Зашла в квартиру. Переоделась, нацепила шляпу. Пошла. Ничего нигде подозрительного. В витрине фотографии, как условлено, увеличенное фото жениха с невестой. Зашла в этот проклятый "Блиц". Все сказала и получила правильные ответы…
— Дальше. Не тяни, пожалуйста.
— Дальше она меня не пустила!
— Как не пустила?!
— Зайдите, говорит, в другой раз…
— Но когда?!
— Неопределенно… Даже не сказала точно…
— Вот это да! — вздохнул связной. — Отпихнули радистку, нужную им сейчас, как воздух… Ничего не понимаю… Как я некстати слетел с копыт! Вот лежи теперь и жди, пока раны склеятся…
— Мы так прыгали из вагона, Артем Иванович, что и здоровому трудно! А ведь вы не долечившись поехали… Уже объявление повесили о нашем розыске. От имени "убитых горем" родных. А адрес гестаповский… Кто это мог выдать?
— Вот вызову наших "спешил", Панька и Микиту, тогда услышим, кто выдал! Конечно, староста! Раз уж взялись его устранять, то будьте любезны наверняка! Подумаешь — они выбросили его из вагона. А он взял и остался жив!
— Ведь он и здесь мог предупредить?
— И даже наверное! Когда Мокрина Терентьевна явится в лагерь выкупать своего Петра Гриценко, посадят и ее, станут допытываться о нас…
— Я ее позову к вам!
— Минутку. Проверь у хозяйки — вся ли уничтожена наша одежда, ненужные документы, твой горб и надежно ли спрятана гармошка? Предупреди хлопцев, чтобы не смели являться ко мне без вызова и не шатались по городу. Сама сиди у хозяйки, и чтобы о тебе ни одна душа не догадывалась. Было бы глупо потерять радистку по неосторожности. Если я и послал тебя на явку, то только как крайний случай, ввиду моей болезни. Хлопцев я не рискну туда посылать, громкие они люди. Бывай здорова. Береги шифры. Давай Мокрину…
— Поправляйтесь, Артем Иванович… Как тоскливо сидеть без дела…
Майка пожимает руку связному и выходит.
Некоторое время связной один.
— Какой здесь просчет? Все как будто сделали правильно. Для начала — растворились в Матросской слободке, где спокон веку живет свой народ, тут уж смело сиди — спрячут на дно морское, если понадобится. На явку нужно идти мне самому, разобраться, в чем дело. Так засад не делают. Допустим, явка провалена. Допустим, кассирша выдала пароли врагу. В таком случае — она должна была бы направить Майку в соседнюю комнату, где вместо Ивана Валерьяновича сидел бы гестаповец! В чем же тут дело, дорогие граждане?

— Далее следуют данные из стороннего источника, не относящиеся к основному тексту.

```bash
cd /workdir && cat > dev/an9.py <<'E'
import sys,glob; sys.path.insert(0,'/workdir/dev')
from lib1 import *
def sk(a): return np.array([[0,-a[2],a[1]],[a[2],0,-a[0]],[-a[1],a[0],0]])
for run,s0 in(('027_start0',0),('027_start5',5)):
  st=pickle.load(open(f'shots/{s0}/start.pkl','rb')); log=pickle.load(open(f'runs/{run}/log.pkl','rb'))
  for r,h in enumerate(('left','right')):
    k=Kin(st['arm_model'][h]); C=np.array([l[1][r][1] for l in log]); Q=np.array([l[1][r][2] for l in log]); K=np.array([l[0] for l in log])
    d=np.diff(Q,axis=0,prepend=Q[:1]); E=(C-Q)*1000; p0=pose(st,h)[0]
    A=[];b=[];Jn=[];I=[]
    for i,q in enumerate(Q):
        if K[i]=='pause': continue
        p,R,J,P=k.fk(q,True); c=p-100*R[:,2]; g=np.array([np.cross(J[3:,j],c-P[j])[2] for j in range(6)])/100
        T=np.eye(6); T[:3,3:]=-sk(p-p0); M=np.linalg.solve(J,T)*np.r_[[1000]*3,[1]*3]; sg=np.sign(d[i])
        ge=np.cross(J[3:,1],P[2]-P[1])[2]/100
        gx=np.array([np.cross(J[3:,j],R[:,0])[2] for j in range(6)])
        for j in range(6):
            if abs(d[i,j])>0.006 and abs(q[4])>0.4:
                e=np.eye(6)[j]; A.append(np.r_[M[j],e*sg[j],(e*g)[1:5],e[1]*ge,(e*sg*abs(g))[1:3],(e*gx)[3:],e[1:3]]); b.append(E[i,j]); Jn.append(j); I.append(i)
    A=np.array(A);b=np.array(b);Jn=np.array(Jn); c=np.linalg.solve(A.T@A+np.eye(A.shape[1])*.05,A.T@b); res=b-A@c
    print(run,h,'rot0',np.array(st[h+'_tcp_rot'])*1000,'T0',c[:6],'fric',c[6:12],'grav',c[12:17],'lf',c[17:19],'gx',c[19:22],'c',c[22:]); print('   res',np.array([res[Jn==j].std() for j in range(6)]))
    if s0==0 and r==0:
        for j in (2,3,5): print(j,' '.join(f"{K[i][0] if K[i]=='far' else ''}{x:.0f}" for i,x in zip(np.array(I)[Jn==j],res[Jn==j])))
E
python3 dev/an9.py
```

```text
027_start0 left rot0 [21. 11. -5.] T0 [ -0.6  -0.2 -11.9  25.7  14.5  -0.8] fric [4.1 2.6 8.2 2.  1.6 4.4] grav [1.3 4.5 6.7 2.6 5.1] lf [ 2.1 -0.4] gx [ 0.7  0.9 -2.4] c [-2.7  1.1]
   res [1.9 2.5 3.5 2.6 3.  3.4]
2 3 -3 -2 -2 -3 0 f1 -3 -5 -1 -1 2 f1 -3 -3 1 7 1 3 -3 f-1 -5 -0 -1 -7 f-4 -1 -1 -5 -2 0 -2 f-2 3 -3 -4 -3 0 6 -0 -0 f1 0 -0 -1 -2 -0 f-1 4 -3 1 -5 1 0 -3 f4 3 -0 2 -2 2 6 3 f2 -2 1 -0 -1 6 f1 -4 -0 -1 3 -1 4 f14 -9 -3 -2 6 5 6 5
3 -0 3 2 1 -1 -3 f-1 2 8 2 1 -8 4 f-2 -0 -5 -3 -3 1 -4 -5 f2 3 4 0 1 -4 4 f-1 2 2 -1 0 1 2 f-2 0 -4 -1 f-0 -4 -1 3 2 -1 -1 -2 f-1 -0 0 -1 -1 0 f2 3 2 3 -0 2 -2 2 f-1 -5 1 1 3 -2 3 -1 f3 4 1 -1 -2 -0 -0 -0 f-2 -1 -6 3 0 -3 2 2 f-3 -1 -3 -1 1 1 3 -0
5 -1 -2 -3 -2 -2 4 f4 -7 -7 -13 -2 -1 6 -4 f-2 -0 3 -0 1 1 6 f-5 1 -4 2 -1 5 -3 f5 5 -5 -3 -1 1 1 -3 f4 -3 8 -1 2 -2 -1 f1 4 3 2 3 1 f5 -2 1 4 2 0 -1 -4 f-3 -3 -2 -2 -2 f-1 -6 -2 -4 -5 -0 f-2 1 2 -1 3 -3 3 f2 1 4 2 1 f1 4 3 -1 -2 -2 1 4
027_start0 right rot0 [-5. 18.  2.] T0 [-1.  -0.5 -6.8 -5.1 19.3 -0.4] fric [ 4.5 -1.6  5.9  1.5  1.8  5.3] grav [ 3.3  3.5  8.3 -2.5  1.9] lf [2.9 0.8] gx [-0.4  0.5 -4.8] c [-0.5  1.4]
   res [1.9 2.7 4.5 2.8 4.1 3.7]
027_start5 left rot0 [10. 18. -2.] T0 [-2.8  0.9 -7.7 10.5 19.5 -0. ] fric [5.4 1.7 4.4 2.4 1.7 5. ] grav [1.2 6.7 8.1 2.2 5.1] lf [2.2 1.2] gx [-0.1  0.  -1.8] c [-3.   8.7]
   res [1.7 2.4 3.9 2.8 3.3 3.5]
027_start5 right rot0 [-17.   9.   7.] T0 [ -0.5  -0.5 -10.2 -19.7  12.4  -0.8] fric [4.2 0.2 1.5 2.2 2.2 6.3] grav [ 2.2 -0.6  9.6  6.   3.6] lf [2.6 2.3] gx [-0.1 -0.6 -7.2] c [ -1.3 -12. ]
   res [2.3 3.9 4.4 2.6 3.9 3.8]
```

Входит Мокрина Терентьевна и женщина — хозяйка квартиры.
— Ну вот, больной уже сидит! А врач разрешил? — восклицает Мокрина Терентьевна. — Снова откроются раны, и тогда возись с вами… Температура… Бред…
— Мне не полагается бредить, Мокрина Терентьевна.
— Куда там! По-немецки так и чешет. А потом по-нашему, — говорит хозяйка. — Тяжелая у тебя жизнь, дорогой мой гостюшко…
— Ничего, свет не без добрых людей.
— Там твоя девушка требует, — вспоминает хозяйка, — в одну душу сожги ей вещи, в которых вы прибыли! Да я их так перекрашу, перешью, что сам Гитлер не узнает…
— Не стоит, мама, жизнью рисковать ради барахла…
— Так, значит, жечь?
— Все жгите. Чтоб и следу не было. Тех людей нет, и имена их забыты. Пепел вынесите осторожно.
— Добре, сынку, — говорит хозяйка, — я думала, что девушка по молодости не ценит добро, раз ты приказываешь — сейчас сожгу.
Хозяйка выходит, а связной вытирает холодный пот со лба.